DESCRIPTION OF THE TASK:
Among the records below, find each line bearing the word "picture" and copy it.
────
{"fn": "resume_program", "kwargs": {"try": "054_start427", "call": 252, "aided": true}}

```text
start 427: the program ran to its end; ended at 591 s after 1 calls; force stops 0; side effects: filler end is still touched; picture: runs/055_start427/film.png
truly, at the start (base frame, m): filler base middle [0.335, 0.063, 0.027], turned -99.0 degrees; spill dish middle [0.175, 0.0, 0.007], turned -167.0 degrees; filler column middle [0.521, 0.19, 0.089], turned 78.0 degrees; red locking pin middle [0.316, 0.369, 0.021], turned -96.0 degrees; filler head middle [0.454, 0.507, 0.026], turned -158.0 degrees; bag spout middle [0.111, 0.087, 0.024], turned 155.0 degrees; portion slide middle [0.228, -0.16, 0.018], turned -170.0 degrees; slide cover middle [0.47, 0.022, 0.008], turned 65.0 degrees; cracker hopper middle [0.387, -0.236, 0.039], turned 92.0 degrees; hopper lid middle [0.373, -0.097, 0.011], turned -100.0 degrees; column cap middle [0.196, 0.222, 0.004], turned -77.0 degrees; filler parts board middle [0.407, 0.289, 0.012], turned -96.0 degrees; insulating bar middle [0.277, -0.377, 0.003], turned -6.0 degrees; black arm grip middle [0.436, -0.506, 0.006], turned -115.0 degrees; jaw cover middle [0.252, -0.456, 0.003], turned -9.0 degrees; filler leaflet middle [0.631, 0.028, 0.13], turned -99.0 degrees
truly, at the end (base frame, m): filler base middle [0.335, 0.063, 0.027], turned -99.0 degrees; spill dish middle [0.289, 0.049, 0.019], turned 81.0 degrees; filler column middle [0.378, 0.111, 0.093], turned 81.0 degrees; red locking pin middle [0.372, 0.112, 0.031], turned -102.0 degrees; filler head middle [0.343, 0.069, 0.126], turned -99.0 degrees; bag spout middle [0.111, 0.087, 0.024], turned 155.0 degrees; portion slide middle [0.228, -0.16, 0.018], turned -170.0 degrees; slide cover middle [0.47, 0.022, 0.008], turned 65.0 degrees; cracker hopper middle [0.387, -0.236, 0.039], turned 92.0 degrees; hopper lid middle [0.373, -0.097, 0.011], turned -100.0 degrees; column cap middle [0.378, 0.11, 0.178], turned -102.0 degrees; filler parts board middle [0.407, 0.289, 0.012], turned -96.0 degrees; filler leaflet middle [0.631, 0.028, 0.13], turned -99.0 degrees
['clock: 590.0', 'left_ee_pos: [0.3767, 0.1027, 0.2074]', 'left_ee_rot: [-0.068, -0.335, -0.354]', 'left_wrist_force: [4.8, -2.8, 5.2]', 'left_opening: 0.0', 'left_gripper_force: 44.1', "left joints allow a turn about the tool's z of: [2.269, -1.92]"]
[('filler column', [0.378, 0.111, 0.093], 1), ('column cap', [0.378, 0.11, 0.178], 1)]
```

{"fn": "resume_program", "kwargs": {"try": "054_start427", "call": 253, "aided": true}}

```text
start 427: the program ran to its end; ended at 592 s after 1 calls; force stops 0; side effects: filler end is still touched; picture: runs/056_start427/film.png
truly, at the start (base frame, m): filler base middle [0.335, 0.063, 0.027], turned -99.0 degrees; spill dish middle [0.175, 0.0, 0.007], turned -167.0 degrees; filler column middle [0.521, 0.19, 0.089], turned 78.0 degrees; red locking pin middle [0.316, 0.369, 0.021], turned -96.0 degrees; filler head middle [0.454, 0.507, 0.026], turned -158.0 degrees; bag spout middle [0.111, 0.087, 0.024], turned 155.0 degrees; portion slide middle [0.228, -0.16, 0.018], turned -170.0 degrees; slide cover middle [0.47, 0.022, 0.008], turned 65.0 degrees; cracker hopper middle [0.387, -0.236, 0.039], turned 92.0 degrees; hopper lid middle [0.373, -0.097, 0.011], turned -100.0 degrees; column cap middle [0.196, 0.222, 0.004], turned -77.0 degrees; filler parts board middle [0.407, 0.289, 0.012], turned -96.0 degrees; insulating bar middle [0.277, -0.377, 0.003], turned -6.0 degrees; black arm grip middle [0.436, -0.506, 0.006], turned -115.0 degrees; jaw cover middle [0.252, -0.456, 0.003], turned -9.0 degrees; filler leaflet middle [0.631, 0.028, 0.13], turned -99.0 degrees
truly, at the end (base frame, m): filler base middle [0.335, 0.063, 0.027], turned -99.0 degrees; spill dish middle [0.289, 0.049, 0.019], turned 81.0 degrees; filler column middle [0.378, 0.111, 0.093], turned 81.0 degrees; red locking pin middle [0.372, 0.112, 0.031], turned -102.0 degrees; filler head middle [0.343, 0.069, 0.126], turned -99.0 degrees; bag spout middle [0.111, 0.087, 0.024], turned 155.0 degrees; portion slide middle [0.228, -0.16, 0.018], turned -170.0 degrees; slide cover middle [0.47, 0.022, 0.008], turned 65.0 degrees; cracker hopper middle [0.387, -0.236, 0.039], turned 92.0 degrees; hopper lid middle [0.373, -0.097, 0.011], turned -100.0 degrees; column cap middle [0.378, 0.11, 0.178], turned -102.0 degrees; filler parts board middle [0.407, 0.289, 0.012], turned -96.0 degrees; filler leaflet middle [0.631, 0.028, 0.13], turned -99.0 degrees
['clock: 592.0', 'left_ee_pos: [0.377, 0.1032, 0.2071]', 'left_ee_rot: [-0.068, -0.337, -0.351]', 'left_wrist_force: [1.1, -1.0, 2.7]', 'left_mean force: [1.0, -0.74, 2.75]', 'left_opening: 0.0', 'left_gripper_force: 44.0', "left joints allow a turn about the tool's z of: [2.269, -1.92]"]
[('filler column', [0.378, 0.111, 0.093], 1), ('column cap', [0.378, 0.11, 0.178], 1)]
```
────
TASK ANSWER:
start 427: the program ran to its end; ended at 591 s after 1 calls; force stops 0; side effects: filler end is still touched; picture: runs/055_start427/film.png
start 427: the program ran to its end; ended at 592 s after 1 calls; force stops 0; side effects: filler end is still touched; picture: runs/056_start427/film.png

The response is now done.